とて、殊の外、大切にするやうすにてありし。」

とぞ。

[やぶちゃん注:「後水尾院の八の宮諒純親王」当該ウィキによれば、良純入道親王(慶長八(一六〇四)年~寛文九(一六六九)年)は、江戸『初期の皇族。後陽成天皇の第』八『皇子で』、『母は典侍庭田具子(権大納言庭田重具の娘)。当初は徳川家康の猶子として直輔親王と名乗った。知恩院初代門跡。通称は八宮』。『後陽成天皇の第八皇子として誕生』し、五『歳の時に知恩院門跡に治定されて同寺に入るが、出家は先送りされる。その後、慶長』一九(一六一四)年に『親王宣下を受けて直輔親王と名乗られ、翌元和元年』『に徳川家康の猶子となった』元和五年九月十七日(一六一九年十月二十四日)、十六『歳の時、満誉尊照を戒師として出家・得度を行って、良純と名乗る。ところが』寛永二十年十一月十一日(一六四三年十二月二十一日)に『突如』、『甲斐国天目山に配流される。理由としては』、『寺務を巡る大衆との対立、酒乱による乱行、江戸幕府の朝廷および寺院への介入を非難する言辞を行った』とか、或いは『待遇に不満、出家に不満等、諸説が伝わるが』、『飾り物である門跡の地位への不満と』、『江戸幕府からの圧迫に対する不満があったとする見方では一致している。

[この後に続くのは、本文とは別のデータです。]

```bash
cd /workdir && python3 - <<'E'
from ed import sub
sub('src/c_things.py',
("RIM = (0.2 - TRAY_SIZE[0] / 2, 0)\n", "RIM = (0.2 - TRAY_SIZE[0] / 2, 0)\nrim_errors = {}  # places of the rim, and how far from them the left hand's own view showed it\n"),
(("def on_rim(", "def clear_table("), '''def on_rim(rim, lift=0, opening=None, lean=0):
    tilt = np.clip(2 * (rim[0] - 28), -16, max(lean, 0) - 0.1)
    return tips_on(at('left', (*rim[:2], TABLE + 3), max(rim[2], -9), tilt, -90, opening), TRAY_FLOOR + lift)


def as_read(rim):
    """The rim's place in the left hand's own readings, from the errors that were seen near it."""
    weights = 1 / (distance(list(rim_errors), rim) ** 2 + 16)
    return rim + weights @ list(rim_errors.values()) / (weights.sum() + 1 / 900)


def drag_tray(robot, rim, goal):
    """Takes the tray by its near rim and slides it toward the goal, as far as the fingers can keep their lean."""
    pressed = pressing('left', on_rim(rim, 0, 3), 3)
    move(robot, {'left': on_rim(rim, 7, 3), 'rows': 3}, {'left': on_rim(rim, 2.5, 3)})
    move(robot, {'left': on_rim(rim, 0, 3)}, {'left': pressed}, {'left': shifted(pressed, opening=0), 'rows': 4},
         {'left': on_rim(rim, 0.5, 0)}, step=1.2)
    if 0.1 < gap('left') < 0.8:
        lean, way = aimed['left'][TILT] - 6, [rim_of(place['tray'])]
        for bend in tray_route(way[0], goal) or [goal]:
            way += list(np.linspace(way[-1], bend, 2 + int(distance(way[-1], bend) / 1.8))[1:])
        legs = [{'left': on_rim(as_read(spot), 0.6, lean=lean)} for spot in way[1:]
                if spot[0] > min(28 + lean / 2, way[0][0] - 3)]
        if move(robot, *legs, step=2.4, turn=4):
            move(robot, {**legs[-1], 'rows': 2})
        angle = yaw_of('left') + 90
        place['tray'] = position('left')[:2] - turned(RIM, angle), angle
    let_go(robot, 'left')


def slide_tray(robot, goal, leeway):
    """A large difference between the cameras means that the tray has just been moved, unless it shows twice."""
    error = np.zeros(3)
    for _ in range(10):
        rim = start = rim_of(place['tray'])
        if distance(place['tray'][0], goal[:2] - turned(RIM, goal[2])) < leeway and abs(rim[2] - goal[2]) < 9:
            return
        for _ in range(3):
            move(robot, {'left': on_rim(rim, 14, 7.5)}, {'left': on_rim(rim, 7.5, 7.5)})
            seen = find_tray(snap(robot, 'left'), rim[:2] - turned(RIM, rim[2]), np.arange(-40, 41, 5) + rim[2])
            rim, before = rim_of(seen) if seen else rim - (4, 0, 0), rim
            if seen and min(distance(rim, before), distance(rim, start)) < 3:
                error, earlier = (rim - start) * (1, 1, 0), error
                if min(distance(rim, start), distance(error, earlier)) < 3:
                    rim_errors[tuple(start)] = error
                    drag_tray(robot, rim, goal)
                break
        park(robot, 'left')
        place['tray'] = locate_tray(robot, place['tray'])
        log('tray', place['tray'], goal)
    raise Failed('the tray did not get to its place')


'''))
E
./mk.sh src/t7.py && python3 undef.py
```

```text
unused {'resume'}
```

後に甲府の興因寺(甲府市下積翠寺町)に移されて幽閉された』。万治二(一六五九)年、五十六歳の時、『勅許によって帰京するが、知恩院ではなく』、『泉涌寺に居住』し、『その後』、『北野で還俗して隠退生活を送った。後に以心庵と号す』。六十七『歳で没して泉涌寺に葬られ、専蓮社行誉心阿自在良尚大僧正の諡号が贈られた』。明和五(一七六八)年の『百回忌に際し』、『名誉回復が図られて』、『改めて無礙光院宮良純大和尚の諡号が贈られた』とある。]